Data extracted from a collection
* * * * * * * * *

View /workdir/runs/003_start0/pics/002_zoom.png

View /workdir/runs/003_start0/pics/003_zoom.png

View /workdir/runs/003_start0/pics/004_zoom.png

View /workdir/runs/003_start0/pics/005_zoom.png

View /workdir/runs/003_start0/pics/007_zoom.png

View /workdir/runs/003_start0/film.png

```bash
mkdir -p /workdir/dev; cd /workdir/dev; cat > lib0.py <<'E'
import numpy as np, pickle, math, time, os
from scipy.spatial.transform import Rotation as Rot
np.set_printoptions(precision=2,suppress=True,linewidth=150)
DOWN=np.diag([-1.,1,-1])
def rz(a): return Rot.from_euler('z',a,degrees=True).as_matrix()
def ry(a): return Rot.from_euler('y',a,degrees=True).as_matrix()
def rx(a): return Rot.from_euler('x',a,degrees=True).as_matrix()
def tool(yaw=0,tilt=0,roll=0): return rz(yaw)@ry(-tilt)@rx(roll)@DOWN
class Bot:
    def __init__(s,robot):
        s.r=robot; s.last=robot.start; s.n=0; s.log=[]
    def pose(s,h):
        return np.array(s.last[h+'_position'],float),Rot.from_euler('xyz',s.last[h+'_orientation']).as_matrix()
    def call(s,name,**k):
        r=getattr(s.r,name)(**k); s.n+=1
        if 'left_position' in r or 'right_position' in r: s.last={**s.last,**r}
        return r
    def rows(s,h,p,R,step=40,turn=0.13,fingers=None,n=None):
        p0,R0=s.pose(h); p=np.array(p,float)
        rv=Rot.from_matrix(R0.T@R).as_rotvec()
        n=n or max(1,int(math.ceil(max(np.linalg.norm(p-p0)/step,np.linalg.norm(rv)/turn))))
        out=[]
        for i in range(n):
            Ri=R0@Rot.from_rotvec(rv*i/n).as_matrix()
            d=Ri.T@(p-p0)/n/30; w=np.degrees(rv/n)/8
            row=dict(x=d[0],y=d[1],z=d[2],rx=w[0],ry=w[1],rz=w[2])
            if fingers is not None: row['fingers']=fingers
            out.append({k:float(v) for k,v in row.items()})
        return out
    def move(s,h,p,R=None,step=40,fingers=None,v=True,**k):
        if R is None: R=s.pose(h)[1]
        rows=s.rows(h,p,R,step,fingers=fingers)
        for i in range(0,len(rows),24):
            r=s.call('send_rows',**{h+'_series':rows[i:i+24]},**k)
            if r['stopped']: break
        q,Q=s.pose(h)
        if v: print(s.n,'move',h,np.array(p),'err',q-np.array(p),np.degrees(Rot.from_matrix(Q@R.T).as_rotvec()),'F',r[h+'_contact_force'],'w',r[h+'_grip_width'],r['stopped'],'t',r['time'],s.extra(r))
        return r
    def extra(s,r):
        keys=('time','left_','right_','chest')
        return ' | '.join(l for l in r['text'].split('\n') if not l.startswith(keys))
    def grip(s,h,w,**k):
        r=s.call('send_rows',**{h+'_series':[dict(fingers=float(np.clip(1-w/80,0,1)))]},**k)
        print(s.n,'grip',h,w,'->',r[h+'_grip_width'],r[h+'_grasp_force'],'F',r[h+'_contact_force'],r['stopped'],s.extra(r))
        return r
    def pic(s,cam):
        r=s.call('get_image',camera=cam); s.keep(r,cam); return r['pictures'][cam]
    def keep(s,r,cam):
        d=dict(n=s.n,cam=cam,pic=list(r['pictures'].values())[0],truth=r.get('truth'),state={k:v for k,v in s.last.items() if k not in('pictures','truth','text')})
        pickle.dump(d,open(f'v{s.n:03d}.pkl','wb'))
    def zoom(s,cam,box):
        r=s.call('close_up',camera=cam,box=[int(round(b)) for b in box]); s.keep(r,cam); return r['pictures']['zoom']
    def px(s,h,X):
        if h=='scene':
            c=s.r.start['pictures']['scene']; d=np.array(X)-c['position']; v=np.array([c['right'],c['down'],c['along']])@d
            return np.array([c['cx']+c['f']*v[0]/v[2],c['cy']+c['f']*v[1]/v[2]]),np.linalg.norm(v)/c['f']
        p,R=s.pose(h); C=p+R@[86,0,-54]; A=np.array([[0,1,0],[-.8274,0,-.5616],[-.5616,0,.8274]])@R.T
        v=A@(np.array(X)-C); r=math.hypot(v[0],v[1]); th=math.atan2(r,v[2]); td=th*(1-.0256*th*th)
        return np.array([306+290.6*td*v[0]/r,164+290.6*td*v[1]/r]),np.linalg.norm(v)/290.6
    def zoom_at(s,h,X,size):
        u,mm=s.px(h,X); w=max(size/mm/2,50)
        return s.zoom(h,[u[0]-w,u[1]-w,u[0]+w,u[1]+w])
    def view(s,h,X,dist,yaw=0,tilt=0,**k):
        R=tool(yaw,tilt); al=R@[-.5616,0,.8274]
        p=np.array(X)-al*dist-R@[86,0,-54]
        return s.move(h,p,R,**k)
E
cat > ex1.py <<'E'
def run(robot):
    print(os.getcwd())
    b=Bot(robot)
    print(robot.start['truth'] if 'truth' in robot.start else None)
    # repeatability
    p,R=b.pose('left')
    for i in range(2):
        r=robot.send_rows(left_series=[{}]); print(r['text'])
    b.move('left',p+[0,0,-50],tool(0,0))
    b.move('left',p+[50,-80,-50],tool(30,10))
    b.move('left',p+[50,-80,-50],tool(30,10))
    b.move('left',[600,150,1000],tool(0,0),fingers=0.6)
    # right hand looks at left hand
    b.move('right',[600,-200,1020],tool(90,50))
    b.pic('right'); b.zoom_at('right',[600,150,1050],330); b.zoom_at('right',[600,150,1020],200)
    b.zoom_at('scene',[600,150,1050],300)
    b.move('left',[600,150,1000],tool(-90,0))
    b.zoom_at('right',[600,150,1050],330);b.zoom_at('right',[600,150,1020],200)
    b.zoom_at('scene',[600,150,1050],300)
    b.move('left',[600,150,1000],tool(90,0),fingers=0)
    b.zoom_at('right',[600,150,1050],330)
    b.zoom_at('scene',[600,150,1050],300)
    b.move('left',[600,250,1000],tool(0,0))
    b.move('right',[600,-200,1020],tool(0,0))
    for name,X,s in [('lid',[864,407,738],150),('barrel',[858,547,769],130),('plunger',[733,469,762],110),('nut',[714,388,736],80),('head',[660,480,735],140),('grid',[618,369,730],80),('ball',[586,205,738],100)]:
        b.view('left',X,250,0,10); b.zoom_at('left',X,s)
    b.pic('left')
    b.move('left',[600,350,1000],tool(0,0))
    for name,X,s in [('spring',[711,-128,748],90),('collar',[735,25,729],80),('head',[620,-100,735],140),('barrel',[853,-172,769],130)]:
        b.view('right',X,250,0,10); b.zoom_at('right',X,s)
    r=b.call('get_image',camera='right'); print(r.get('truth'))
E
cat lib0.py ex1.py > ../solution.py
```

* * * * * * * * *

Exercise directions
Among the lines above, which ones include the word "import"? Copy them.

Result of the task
import numpy as np, pickle, math, time, os
from scipy.spatial.transform import Rotation as Rot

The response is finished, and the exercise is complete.